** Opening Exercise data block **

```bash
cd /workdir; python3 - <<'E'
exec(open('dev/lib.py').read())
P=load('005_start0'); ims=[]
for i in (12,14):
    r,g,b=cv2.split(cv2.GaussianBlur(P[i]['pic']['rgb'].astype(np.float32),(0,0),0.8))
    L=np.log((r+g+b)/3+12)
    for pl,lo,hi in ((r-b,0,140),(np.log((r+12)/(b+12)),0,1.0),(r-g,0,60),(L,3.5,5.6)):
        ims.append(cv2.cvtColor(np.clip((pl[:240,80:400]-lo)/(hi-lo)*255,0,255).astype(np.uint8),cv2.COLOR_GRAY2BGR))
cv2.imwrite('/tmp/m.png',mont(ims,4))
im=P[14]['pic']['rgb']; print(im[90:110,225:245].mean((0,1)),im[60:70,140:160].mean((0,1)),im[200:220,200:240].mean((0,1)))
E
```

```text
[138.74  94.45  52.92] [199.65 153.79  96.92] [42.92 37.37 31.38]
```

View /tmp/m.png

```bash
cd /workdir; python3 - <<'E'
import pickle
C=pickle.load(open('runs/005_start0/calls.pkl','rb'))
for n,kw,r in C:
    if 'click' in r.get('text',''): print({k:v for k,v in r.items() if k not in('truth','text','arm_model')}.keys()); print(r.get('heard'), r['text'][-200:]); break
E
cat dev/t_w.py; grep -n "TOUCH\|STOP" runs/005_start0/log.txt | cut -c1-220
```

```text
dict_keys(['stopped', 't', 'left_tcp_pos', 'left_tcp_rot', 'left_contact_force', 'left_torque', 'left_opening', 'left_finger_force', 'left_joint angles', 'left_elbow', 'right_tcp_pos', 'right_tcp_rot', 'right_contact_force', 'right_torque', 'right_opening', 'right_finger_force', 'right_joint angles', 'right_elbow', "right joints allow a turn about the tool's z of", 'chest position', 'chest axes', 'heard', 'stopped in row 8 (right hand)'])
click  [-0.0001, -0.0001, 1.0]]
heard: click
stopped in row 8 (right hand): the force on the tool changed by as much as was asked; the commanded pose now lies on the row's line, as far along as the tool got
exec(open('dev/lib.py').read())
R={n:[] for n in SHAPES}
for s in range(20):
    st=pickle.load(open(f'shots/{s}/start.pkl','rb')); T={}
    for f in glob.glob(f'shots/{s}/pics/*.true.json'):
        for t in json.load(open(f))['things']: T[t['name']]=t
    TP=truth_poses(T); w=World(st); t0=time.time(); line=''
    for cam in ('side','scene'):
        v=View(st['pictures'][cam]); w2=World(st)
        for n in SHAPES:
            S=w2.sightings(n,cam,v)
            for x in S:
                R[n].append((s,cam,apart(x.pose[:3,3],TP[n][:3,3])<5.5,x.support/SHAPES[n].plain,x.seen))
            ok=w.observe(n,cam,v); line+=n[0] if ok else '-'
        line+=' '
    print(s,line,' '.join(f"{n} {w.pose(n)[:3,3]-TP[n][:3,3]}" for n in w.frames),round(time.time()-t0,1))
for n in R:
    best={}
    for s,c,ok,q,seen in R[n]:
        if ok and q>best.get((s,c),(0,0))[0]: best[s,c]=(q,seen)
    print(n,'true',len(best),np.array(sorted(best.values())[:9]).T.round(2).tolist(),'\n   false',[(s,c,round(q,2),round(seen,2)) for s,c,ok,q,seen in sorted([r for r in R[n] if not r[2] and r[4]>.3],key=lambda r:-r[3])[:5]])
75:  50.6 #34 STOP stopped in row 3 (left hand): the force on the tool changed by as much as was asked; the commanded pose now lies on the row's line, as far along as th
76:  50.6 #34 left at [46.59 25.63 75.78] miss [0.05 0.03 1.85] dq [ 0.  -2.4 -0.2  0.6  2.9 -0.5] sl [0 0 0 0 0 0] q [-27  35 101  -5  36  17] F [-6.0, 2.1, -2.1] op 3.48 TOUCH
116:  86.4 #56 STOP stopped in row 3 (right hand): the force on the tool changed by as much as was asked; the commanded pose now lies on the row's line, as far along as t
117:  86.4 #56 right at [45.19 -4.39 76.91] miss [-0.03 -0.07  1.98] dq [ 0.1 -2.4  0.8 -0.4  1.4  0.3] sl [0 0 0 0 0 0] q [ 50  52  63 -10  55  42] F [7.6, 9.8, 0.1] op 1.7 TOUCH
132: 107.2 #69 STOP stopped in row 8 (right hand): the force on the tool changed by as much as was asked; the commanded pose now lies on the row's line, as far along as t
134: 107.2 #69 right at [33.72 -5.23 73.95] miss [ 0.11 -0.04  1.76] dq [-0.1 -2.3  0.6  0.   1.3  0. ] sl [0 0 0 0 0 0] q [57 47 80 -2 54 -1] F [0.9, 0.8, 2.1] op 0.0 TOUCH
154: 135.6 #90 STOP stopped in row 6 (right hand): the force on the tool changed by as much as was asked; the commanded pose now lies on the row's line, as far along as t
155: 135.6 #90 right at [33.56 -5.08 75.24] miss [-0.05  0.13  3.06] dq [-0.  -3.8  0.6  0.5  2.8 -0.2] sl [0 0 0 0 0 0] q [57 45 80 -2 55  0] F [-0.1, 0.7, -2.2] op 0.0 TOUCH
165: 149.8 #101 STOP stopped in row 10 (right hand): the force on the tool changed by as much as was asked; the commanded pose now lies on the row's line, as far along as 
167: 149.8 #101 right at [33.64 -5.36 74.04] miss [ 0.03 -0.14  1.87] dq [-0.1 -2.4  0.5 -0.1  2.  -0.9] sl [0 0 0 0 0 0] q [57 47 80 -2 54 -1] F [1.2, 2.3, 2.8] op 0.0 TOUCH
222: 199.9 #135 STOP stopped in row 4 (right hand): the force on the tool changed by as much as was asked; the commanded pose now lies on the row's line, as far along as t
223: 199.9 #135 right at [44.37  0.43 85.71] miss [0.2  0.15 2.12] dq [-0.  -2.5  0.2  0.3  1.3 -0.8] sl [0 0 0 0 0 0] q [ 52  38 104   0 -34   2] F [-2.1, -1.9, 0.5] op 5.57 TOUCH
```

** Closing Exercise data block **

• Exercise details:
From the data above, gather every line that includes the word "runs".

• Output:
C=pickle.load(open('runs/005_start0/calls.pkl','rb'))
cat dev/t_w.py; grep -n "TOUCH\|STOP" runs/005_start0/log.txt | cut -c1-220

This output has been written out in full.